3. Statistics from the Bank for International Settlements indicate that there are now nearly US$650 trillion worth of ‘over the counter’ derivatives (those negotiated privately between financial institutions, which include only roughly half the outstanding total) in existence. This alone is more than ten times the value of world GDP (BIS QUARTERLY REVIEW, 2012).
4. As we have seen with the recent financial crisis, at the extreme the financial sector cannot insure its own losses, despite the theory of derivatives as risk management tools, and the taxpayer has to subsidise the system as well as cover their own losses from financial instability.
5. See remarks by Premier Wen Jiabao immediately before the NPC (INTERNATIONAL BUSINESS TIMES, 2012).
6. This section is drawn from Kinley; Dowell-Jones, 2012.
7. See, for example, the human rights advances in respect of economic and social rights in particular, as outlined in China’s most recent ‘White Paper’ on human rights in 2009 (CHINA, 2010), and as projected in its National Human Rights Action Plan (2012-15) (CHINA, 2012).

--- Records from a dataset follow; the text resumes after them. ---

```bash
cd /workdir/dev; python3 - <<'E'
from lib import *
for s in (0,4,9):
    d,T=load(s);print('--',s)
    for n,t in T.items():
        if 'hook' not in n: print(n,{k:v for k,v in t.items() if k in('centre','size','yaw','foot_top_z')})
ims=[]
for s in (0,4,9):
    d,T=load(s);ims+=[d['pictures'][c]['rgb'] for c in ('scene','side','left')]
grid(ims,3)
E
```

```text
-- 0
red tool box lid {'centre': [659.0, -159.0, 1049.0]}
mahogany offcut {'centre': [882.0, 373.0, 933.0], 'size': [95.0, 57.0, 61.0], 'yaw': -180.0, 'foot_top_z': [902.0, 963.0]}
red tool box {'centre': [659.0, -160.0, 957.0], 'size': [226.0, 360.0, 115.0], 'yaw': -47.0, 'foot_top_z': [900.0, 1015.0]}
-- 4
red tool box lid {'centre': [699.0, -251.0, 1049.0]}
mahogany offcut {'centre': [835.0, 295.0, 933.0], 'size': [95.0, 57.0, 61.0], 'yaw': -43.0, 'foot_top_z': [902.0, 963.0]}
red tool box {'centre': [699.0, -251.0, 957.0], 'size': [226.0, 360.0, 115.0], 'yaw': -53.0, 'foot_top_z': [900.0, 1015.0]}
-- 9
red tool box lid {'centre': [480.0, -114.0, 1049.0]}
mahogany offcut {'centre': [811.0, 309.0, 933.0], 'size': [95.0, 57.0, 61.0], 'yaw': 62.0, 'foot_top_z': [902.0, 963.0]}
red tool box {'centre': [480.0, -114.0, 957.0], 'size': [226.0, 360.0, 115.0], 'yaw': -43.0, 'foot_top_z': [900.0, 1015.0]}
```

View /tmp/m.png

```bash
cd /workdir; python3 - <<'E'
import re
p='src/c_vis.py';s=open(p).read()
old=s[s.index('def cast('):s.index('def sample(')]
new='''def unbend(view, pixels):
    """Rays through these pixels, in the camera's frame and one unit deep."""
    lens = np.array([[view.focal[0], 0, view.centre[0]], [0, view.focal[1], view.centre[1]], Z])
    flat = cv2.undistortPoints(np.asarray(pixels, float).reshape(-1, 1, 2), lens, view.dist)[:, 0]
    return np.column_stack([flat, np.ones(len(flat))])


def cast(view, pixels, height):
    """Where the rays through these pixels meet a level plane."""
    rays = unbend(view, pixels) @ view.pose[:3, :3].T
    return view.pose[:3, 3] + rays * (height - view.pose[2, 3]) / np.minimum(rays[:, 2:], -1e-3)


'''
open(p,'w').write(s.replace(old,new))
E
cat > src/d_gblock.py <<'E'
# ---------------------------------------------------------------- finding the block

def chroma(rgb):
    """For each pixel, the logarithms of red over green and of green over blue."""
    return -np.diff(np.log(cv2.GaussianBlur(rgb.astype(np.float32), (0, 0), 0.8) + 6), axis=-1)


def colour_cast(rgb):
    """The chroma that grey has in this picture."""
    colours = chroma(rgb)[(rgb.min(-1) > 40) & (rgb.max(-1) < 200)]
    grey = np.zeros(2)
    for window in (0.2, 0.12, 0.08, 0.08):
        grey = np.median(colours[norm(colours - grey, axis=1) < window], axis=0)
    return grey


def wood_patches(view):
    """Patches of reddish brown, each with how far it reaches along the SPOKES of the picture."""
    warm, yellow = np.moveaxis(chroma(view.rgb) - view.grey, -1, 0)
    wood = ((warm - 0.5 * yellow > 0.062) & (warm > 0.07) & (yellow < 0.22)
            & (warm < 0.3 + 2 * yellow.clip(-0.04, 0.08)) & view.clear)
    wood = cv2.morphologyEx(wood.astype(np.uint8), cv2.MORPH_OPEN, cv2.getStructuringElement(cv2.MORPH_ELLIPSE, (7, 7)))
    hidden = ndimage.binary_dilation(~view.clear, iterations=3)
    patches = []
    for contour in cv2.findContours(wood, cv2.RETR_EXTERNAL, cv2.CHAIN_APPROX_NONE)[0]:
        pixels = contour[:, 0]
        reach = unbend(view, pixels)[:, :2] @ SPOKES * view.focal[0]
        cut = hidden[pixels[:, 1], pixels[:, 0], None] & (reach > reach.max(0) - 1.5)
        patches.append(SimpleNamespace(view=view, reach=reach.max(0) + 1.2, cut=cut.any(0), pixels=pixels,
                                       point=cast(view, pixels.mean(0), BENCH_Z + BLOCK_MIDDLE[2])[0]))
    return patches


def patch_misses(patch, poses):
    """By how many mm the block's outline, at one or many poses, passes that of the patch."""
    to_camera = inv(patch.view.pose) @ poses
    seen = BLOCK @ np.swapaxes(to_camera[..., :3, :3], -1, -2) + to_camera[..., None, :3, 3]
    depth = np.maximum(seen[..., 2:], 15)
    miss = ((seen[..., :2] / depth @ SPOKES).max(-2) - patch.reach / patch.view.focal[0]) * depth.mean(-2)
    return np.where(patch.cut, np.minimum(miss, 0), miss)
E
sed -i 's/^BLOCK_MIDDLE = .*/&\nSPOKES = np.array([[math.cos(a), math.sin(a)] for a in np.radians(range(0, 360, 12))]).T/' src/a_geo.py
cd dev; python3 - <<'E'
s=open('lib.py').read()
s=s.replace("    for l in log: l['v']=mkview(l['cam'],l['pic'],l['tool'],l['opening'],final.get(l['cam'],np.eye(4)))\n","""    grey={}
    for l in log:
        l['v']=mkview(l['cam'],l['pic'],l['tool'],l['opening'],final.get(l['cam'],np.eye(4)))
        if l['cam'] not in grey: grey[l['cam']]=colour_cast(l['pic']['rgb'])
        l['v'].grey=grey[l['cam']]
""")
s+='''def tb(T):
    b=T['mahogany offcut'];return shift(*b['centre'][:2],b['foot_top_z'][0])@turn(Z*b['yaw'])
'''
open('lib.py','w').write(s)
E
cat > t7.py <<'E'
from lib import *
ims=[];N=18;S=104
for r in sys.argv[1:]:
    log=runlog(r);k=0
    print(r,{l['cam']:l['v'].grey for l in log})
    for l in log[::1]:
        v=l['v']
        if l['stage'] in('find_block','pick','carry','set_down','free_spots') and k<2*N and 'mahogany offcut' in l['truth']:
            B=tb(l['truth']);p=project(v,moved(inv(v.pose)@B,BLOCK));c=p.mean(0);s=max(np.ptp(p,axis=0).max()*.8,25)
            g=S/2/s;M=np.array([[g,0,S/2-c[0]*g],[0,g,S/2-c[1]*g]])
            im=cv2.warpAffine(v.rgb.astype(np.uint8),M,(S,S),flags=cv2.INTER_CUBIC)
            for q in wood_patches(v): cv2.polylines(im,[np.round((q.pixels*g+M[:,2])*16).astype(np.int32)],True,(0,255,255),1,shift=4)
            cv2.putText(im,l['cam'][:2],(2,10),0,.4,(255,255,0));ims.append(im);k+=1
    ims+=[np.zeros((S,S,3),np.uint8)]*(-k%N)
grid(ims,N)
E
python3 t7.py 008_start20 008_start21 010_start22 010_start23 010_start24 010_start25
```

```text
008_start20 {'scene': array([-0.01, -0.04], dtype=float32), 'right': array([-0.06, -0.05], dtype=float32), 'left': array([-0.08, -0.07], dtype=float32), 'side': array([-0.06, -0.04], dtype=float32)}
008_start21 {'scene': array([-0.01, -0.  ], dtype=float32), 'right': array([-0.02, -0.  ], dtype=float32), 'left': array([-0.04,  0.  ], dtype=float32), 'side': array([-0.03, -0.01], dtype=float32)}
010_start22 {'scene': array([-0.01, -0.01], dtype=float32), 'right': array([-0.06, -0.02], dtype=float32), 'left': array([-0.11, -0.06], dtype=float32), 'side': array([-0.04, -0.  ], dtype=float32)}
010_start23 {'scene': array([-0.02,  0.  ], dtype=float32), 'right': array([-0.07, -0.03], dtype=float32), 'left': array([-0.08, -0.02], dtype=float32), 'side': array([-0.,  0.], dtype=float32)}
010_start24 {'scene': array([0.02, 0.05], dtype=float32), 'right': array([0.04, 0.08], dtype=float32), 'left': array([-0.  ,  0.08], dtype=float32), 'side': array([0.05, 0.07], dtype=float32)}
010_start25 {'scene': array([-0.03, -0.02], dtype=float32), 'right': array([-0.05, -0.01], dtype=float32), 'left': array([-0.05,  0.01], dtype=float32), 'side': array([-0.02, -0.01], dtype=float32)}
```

8. “Internal Reference on Reforms – Report for Senior Leaders”, (re)released in August 2012 (ECONOMIST, 2012).
9. This was the consequence of what Popper called “the paradox of freedom” (POPPER, 1945, Notes to the Chapters, Chap. 7, Note 4).
10. While reviewing how well his arguments have withstood the test of time since their first airing 40 years earlier, Friedman reflects: “[i]f there is one major change I would make, it would be to replace the dichotomy of economic freedom and political freedom with the trichotomy of economic freedom, civil freedom and political freedom. After I finished the book, Hong Kong, before it was returned to China, persuaded me that while economic freedom is a necessary condition for civil and political freedom, political freedom, desirable though it may be, is not a necessary condition for economic and civil freedom” (FRIEDMAN, 2002, p. ix).
11. “Not only is free agency itself a ‘constitutive’ part of development, it also contributes to the strengthening of free agencies of other kinds” (SEN, 1999, p. 4).